Ты не Дух, – он сказал, – и ты не Гном.

Ты не Книга, и ты не Зверь.

Не позорь же доброй славы людей,

воплотись ещё раз теперь.

Живи на Земле и уст не смыкай,

не закрывай очей

и отнеси сынам Земли

мудрость моих речей:

что каждый грех, совершённый двумя,

и тому, и другому вменён.

И… Бог, что ты вычитал из книг, да будет

с тобой, Томлинсон!

Редьярд Киплинг[1]

Глава первая

Лиля

1

Сначала я был один на пирсе. И туман был на самом деле, а не у меня в голове.

Я смотрел на чёрную воду в гавани – как она дымится, а швартовые белеют от инея. Понизу ещё была видимость, а выше – как в молоке: шагов с десяти у какого-нибудь буксирчика только рубку и различишь, а мачт совсем нету. Но я-то, когда ещё спускался в порт, видел – небо над сопками зелёное, чистое, и звёзды как надраенные, – так что это ненадолго: к ночи ещё приморозит, и Гольфстрим остудится. Туман повисит над гаванью и сойдёт в воду. И траулеры завтра спокойненько выйдут в Атлантику.

А я вот уже не выйду. Я своё отплавал. И дел у меня никаких в Рыбном порту не было; просто завернул попрощаться. Посмотрю в последний раз на всю эту живопись, а после – смотаю удочки да и подамся куда-нибудь в Россию. В смысле – на юг.

Тут они являются, два деятеля. Вынырнули из тумана.

– Кореш, – кричат, – салют!

Оба расхристанные, шапки на затылке, телогрейки настежь, и пар от них, как от загнанных.

– Салют, – говорю, – кореши. Очень рад видеть.

А на самом деле – никакие они мне не кореши. Ну, с одним-то, с Вовчиком, я корешил недолго, рейса два сплавали вместе под тралом, даже наколками обменялись. У него на пальцах «Сеня» выколото, а у меня – «Вова». Ну, выколото, и ладно. А второго-то, пучеглазого, я вообще в первый раз видел. А он-то громче всего и орал. И с ходу лапаться полез мослами своими загребущими.

– Гляди, кого обнаружили! Нос к носу вышли – при такой видимости. Как это понимать, Вовчик?

«А так и понимать, – думаю, – что ты носом своим лиловым всегда кого надо обнаружишь. А раньше всего – денежного человека». Видно же, с кем имеешь дело – с бичами[2] непромысловыми.

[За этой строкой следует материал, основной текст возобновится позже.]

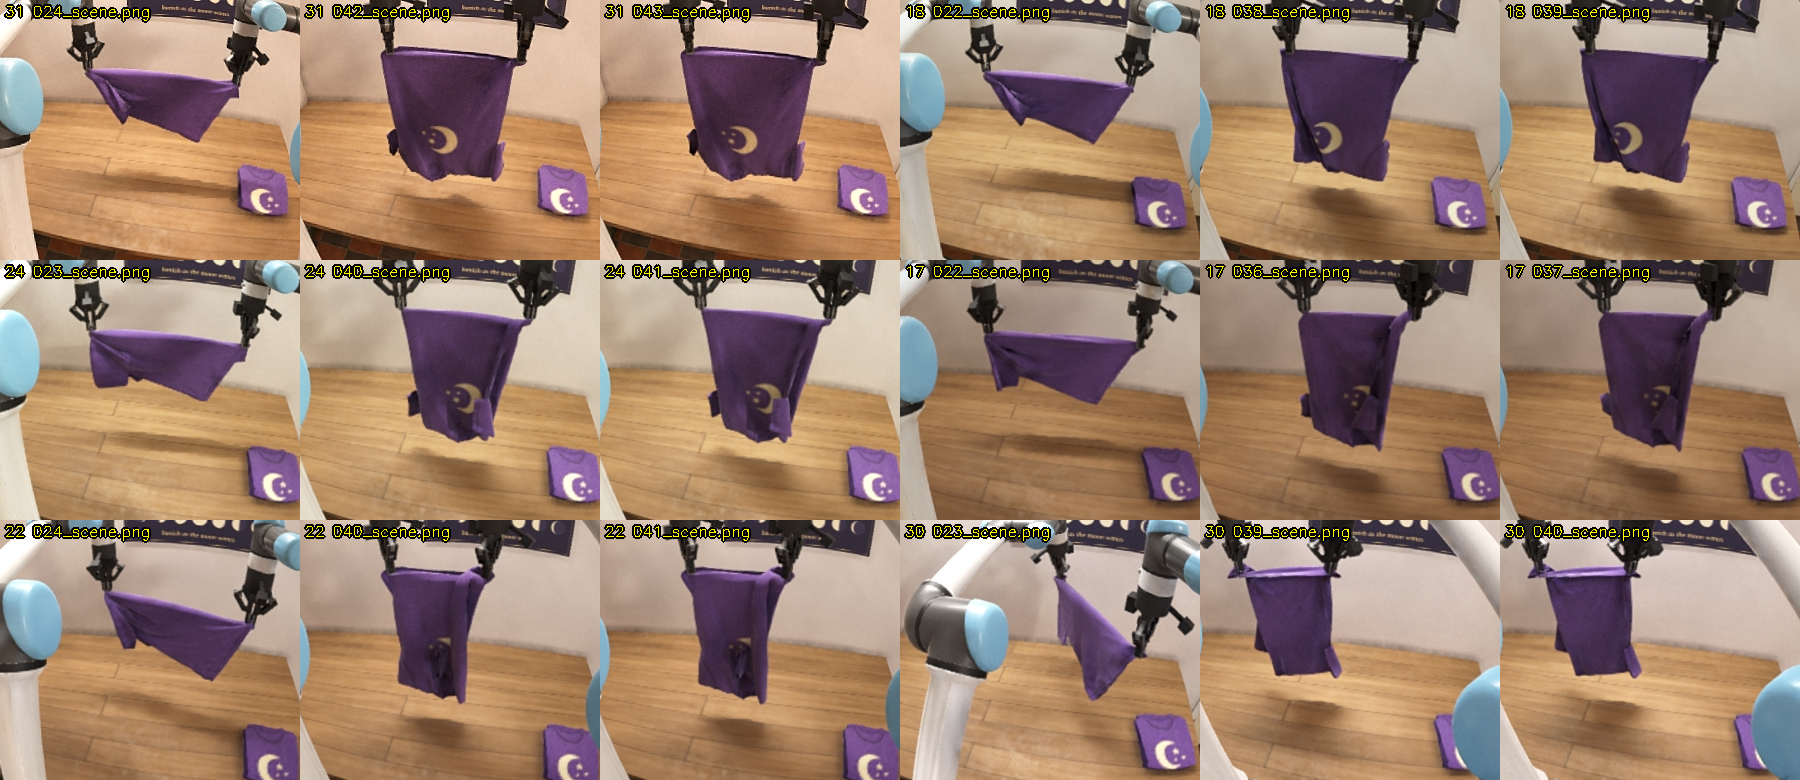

Которые в море не ходят, только лишь девкам травят про всякие там «штормяги» и «переплёты». Не портовым девкам, а городским. А все-то ихние «переплёты» – сползать раз в день отметиться в кадрах, лучше всего – под вечер, когда уже вся роль на отходящее судно заполнена. Ну, и дважды в месяц потолкаться возле кассы, получить свои законные – семьдесят пять процентов. Чем не жизнь? И вечно они кантуются на причалах, когда траулеры швартуются и ребята на берег сходят с авансом. Тут они тебя прижмут – гранатами не отобьёшься. «Салют, Сеня! Какие новости? Говорят, в Атлантике водички поубавилось, пароходы килём по грунту чешут, захмелиться бы надо по этому поводу. Моряки мы или не моряки?» И знаешь ты их, как родных, а всё равно – и поишь, и кормишь, потому что любому рылу береговому рад, и душа твоя просится на все четыре стороны.

– Что, – спрашиваю, – бичи? На промысел топаете?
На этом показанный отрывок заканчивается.